我は闇。喰らうモノなり
ものすごい久々の連載を開始します。
まだまだ未熟者ですので皆さま、よろしくお願いします‼️
「ハァッ、ヒィッ、ブヒィッ」
外は豪雨が降りしきるなか、館内を太った中年の男性が息を切らして必死に走り回る。
呼吸すらままならず、しかし彼から逃げるために少しでも酸素を取り込み回復しようと酸欠になりかかっている頭で近くにある部屋に逃げ込み内側から鍵をかけた。
「ブフウッ、ブゥッ、ハァ、ハァ」
少しずつ呼吸が整え、扉に耳を当て彼が来ていないかを確認する。
------カツッ、コツッ、カツッ、コツッ
「ひっ」
館内に響く靴音に中年男は悲鳴をあげ、ガタガタと震え出す。
歯がカチカチと鳴り、身体を縮こまらせ、必死に息を殺して彼が去るのを待つ。
しばらくして、靴音がどんどん遠ざかり、音がしなくなった。
「ふ、ふぅ。行ったか」
安堵の息を吐き、中年男は額から滝のように流れ出る汗をぬぐった。
「く、くそぅ。何故だ。なぜ儂がこんな目に遭わんといけないんだ」
安全になったとたん悪態を吐き、少し落ち着いたあと部屋を出る。
「そもそも、護衛どもはいったいどこにいった? こんなときのために金を払ってやってるのに使えないやつらめ」
「その護衛ってのは、こいつらのことか?」
「へっ? ひぃっ!?」
先程までは後ろには誰もいなかったはずなのに、いきなり声をかけられ、中年男は間抜けな声をあげて振り向き悲鳴をあげる。
そこには先程まで自分を追ってきていた黒ずくめでフードを被っている男が立っており、左手に持っていたものを中年男の前に投げた。

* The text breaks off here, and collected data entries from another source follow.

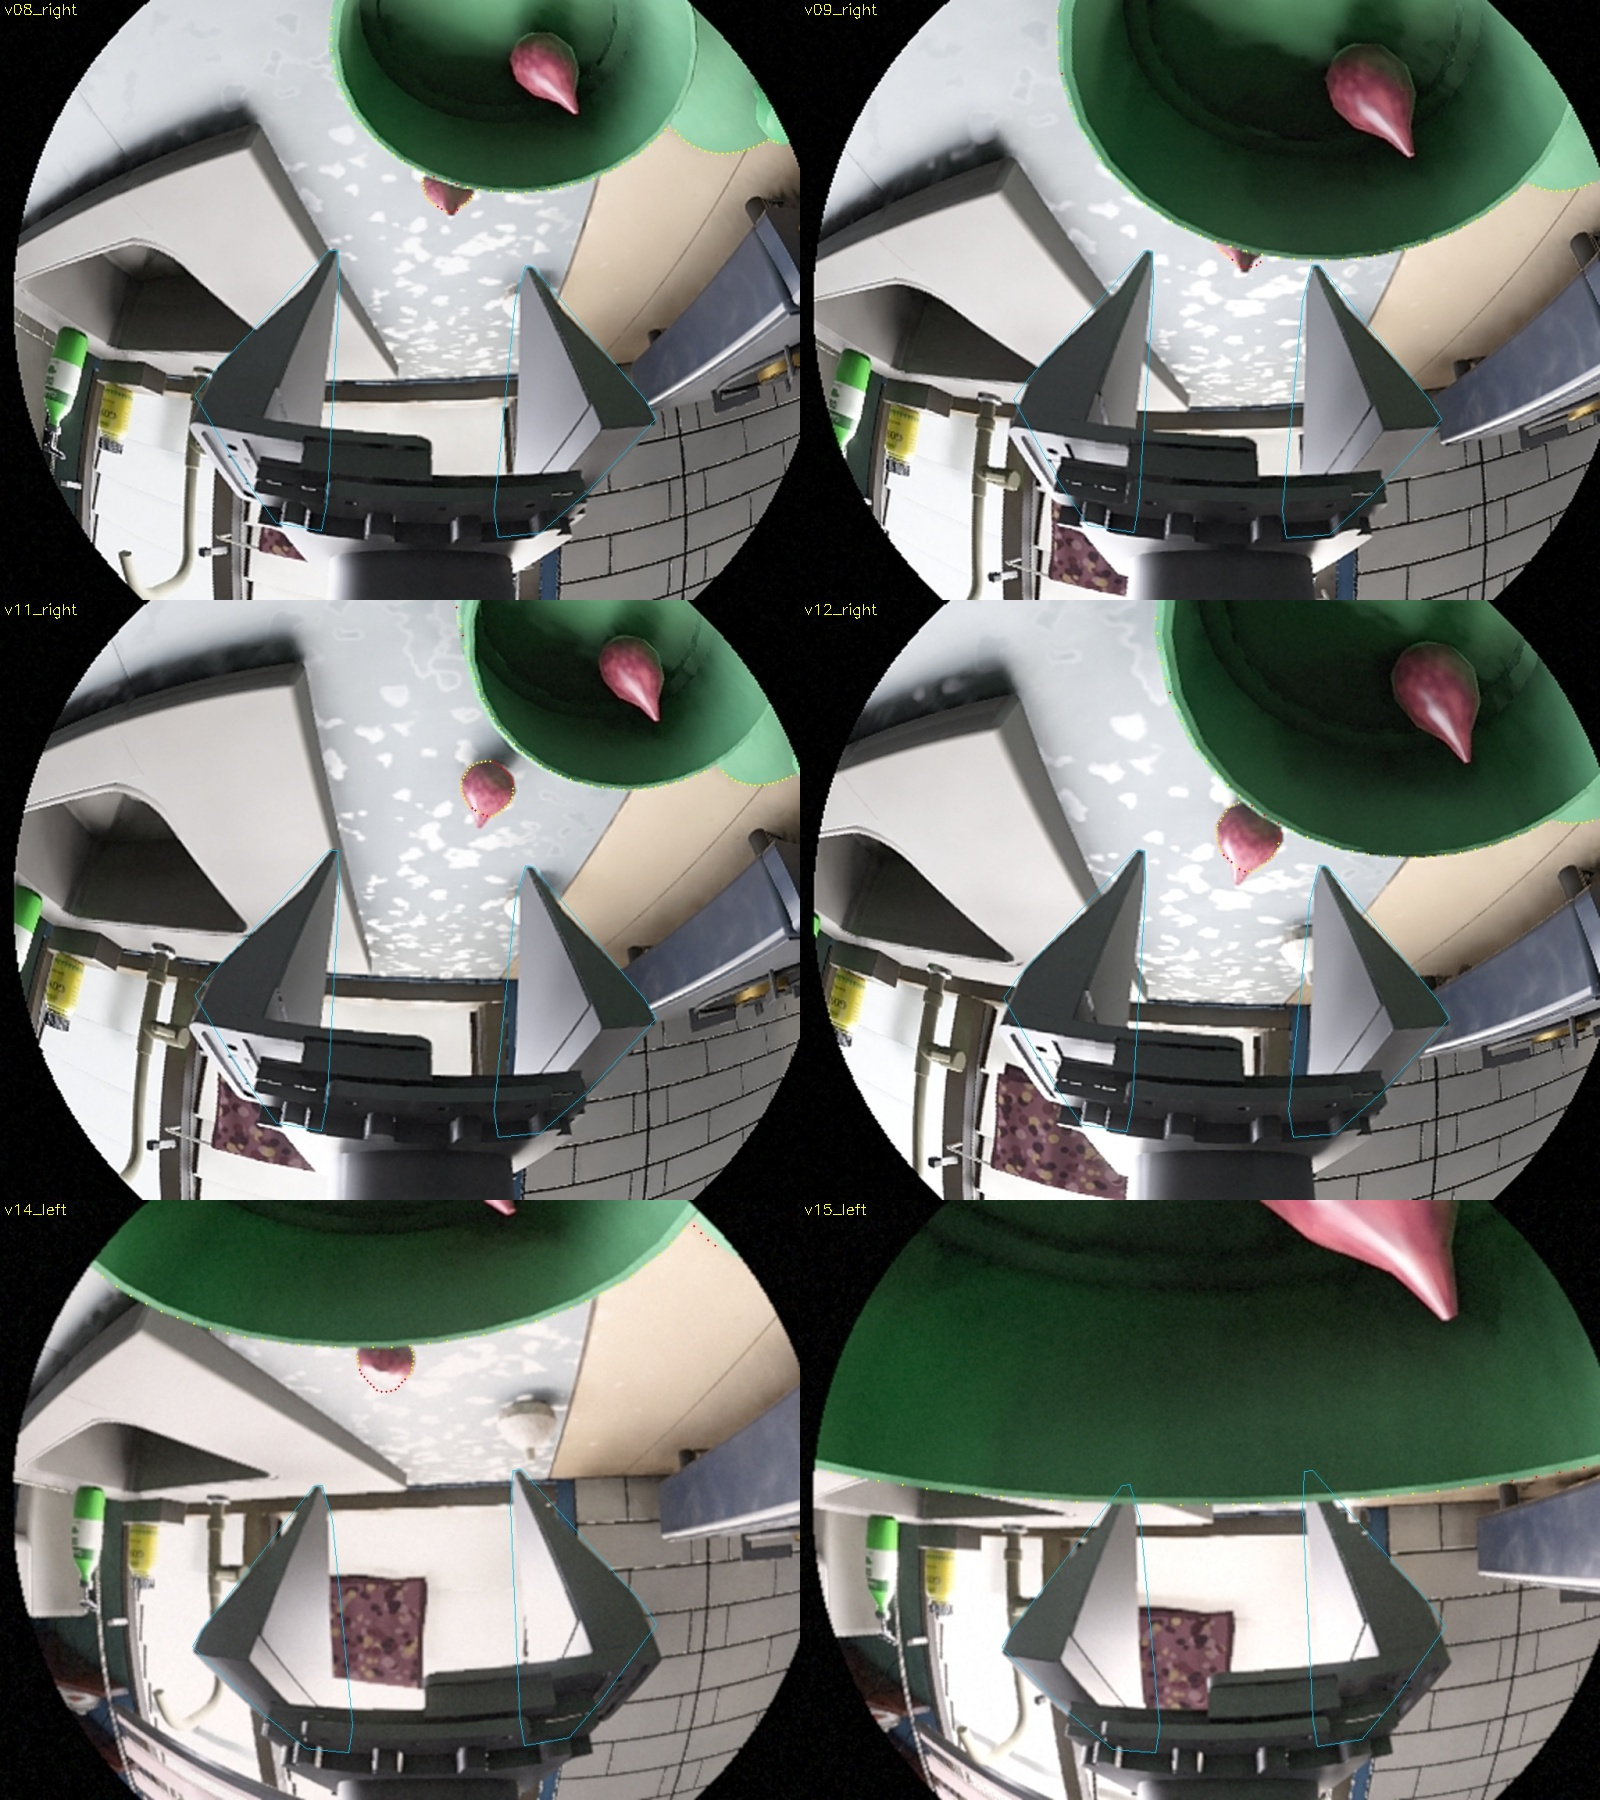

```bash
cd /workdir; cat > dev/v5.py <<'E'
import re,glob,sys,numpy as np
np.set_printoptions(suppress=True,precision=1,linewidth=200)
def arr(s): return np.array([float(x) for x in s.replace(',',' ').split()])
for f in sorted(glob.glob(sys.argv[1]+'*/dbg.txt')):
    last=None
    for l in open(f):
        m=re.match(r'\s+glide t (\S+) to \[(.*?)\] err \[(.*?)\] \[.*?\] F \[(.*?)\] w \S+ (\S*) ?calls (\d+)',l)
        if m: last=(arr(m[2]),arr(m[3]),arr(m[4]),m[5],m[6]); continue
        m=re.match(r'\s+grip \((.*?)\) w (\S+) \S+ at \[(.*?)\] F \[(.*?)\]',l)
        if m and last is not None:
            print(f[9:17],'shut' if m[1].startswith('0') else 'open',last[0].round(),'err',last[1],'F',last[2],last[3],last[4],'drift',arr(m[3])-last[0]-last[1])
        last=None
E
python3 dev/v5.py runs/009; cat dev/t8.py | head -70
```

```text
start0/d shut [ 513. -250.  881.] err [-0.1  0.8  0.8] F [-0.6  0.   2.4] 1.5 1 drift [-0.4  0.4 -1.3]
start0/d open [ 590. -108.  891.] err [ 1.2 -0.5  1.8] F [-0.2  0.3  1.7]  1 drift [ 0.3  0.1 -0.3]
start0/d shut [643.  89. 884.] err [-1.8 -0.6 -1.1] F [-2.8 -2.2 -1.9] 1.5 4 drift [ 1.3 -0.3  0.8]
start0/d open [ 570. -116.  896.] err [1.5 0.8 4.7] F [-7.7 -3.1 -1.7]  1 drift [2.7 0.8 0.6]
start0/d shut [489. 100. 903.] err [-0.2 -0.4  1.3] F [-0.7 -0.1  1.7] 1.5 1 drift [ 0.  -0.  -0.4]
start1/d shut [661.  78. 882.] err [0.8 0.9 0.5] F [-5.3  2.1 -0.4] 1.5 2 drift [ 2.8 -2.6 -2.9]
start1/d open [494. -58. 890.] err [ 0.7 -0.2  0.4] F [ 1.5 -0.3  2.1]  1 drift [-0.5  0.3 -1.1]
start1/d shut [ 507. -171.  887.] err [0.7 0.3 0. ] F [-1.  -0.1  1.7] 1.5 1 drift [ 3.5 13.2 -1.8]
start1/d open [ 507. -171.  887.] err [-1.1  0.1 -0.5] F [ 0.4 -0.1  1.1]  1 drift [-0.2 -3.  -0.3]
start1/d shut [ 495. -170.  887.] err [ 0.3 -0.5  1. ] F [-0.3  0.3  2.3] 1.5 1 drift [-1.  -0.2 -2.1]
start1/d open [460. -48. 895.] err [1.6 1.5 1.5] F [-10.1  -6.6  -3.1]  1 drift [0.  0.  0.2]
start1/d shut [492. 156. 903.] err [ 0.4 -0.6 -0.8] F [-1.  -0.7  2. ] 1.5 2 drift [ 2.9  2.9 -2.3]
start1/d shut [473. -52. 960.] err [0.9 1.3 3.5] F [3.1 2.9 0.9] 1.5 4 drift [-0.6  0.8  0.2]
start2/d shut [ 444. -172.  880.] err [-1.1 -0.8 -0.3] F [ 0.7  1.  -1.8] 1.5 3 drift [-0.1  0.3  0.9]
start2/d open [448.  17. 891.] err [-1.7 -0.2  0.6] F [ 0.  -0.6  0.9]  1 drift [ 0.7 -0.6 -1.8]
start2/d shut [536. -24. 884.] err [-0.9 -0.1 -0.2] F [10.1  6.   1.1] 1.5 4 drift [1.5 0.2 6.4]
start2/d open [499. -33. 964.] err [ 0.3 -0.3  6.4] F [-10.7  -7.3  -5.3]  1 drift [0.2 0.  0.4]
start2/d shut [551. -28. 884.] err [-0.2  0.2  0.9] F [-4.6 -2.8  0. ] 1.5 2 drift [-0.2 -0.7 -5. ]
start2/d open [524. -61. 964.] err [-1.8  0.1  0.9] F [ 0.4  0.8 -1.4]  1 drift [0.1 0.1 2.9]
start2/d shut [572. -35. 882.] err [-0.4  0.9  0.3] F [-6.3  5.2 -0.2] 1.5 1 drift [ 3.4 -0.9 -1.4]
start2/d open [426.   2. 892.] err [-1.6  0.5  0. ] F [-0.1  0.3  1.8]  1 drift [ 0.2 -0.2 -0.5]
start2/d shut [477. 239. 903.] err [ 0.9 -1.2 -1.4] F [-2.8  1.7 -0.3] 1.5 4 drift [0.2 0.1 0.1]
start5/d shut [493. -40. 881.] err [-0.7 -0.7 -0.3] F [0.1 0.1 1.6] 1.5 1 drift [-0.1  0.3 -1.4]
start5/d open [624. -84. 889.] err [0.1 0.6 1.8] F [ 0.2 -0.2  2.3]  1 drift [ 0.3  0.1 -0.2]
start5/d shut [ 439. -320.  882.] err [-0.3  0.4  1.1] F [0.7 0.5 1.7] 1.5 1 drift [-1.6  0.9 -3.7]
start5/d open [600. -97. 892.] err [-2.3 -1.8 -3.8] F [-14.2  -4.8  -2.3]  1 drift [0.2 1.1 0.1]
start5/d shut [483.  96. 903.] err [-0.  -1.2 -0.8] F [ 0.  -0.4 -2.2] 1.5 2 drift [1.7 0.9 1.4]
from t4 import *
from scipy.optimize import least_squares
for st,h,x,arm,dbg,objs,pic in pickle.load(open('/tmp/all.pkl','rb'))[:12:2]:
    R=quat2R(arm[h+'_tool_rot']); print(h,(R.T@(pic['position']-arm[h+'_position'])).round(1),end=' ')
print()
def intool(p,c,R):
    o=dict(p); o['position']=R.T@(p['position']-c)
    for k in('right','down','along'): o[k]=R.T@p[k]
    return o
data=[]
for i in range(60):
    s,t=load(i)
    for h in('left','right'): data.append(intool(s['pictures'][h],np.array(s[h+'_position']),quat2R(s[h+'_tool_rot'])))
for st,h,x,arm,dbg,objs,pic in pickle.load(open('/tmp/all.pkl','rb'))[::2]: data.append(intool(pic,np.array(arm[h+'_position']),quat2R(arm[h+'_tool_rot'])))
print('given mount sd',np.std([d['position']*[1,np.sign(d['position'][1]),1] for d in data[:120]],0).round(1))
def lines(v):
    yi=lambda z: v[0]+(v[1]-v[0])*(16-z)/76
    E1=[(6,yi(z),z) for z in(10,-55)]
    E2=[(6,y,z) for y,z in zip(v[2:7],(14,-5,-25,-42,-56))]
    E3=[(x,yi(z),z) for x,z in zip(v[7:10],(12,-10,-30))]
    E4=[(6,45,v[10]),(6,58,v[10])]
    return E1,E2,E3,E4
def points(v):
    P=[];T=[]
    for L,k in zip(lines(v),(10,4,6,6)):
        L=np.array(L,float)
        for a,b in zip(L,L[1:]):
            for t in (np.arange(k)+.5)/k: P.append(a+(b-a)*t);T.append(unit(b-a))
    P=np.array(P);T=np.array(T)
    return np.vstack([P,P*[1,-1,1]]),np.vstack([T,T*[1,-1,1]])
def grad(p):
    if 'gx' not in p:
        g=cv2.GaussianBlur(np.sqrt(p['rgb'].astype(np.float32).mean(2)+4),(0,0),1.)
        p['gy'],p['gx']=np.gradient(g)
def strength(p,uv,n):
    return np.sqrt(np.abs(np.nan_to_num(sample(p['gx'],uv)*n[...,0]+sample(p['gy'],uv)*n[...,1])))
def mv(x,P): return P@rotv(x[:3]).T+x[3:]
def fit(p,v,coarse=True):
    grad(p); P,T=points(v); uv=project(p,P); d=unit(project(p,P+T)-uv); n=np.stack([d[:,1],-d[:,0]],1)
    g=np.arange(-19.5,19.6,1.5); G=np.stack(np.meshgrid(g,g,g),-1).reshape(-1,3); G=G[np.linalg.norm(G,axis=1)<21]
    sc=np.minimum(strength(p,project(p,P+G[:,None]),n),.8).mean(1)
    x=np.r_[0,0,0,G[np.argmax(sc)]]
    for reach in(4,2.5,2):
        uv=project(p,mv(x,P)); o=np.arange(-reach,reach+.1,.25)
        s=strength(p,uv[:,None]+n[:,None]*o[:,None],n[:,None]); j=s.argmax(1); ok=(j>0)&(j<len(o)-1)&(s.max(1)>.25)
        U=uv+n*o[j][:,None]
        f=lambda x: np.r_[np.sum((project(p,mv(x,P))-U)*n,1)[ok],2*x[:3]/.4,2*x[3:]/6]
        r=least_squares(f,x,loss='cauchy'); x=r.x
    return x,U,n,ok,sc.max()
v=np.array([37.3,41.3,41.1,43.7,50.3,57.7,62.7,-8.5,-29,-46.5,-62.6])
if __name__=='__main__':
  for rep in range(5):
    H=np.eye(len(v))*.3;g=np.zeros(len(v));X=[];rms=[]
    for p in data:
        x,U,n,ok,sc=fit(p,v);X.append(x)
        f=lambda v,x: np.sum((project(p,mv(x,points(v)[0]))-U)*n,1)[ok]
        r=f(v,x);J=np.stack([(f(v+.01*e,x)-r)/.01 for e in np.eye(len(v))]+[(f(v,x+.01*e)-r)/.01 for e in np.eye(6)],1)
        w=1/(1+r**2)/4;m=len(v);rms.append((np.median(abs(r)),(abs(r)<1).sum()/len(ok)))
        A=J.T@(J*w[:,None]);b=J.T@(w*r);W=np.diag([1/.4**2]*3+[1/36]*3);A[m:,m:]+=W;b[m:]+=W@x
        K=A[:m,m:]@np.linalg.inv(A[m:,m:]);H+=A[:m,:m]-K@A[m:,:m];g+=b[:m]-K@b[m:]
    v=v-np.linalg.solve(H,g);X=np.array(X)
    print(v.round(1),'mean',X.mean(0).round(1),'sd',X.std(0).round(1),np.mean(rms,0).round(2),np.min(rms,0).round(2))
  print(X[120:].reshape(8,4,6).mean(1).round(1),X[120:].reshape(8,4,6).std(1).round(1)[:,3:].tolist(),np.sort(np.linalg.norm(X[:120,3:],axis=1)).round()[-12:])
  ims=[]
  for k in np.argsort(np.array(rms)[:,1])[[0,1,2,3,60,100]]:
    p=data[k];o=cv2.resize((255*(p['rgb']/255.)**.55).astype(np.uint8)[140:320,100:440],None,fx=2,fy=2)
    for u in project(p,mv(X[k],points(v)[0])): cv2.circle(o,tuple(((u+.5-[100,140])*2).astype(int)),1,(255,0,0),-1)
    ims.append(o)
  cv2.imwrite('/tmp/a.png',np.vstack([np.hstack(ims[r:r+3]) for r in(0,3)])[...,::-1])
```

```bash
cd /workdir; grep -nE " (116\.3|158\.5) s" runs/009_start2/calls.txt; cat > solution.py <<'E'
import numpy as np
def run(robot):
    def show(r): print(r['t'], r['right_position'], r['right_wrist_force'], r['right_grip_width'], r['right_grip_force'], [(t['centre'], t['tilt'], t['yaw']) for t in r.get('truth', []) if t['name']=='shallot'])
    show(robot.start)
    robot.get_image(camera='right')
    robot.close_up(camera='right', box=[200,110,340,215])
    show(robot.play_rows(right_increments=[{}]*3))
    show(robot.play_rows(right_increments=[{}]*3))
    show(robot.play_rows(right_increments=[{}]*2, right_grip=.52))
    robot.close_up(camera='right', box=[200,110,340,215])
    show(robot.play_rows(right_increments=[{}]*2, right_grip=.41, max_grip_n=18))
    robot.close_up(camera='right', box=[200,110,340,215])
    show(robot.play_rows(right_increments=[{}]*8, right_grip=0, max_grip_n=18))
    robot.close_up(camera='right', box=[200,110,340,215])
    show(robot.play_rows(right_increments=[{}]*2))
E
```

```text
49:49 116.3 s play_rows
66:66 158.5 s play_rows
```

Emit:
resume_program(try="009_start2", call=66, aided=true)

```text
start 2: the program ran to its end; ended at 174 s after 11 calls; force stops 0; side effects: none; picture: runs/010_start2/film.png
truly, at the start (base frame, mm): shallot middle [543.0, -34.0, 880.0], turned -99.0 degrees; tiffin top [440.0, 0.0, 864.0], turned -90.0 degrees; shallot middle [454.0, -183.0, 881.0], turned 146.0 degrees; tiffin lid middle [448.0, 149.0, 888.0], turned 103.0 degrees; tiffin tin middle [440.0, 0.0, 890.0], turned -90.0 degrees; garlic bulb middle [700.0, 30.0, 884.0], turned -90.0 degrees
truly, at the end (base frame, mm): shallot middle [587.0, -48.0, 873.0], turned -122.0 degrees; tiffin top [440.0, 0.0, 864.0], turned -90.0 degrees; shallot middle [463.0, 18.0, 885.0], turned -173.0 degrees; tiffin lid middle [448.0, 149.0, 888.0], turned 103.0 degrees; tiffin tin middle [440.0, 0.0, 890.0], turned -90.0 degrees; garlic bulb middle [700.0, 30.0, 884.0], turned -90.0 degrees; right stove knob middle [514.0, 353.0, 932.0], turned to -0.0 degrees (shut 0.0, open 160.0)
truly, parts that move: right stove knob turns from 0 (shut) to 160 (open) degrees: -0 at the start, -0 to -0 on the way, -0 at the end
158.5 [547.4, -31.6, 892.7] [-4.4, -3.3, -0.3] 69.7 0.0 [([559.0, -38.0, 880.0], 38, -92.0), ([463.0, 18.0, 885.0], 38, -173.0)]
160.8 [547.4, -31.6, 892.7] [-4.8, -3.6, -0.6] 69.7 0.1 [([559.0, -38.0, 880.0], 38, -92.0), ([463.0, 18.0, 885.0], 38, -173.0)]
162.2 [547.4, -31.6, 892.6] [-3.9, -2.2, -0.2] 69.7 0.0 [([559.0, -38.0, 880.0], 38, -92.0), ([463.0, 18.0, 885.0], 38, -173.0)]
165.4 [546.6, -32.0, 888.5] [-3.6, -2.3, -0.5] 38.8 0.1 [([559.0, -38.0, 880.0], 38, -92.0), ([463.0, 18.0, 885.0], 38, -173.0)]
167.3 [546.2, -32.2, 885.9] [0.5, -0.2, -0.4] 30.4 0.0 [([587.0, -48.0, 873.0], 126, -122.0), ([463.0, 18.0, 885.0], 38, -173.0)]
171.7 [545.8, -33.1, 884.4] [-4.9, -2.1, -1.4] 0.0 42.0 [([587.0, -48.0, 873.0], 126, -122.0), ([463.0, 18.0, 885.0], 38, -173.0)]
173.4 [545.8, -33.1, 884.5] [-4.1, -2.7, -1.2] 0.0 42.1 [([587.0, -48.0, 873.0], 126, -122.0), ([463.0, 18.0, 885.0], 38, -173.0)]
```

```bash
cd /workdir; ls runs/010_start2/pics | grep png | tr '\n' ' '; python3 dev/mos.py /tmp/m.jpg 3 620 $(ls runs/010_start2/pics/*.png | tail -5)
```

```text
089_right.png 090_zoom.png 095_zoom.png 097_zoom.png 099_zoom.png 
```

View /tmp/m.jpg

「な、なんだこれは・・・・・・あ、あぁ・・・・・・」
ごろんっと音がしたものを中年男が怖々とそれを拾い上げて見てみると、それは護衛だった男のなれの果てであり、既に生気がなくなった目が自分を見上げていた。
「ひ、ひやあぁぁぁぁぁぁぁっ!!」
中年男は悲鳴をあげその場に尻餅をつき、持っていたそれを投げ捨てた。
(う、うそだ。こいつがこんな・・・・・・)
中年男の思考はなぜ、どうしてという言葉でいっぱいになる。
さっきの護衛の男は大人の男性が10人以上束になってかかられてもほぼ無傷で相手を叩きのめす。
そんな力を持っているはずなのに。
そんなまとまらない思考を続けていると、ふいに風が頬を撫でた。
窓はすべて閉まっているのにどこから風が? と一瞬にして思考がそっちに向かう。そのすぐあと、自分の顔に生暖かい水がかかった。
呆然と、中年男は右手で拭おうと手を動かした。
しかし、顔にかかった水を拭うどころかさらにびちゃびちゃと顔にかかり続ける。
不思議に思い自分の右手を見ると、本来そこなあるはずのものがなくなり、代わりになくなった部分からボタボタと血が溢れていた。
「えっ? い、痛い痛いぃぃっ!?」
知覚できたことでようやく痛みが脳に伝わったのか。中年男は右腕を押さえてその場にのたうち回る。
「ぐぞぉっ!! なぜ、なぜ儂がこんな------」
中年男が痛みと悔しさ、怒りとない交ぜになった表情をしながら目の前にいる黒ずくめの男を睨み付ける。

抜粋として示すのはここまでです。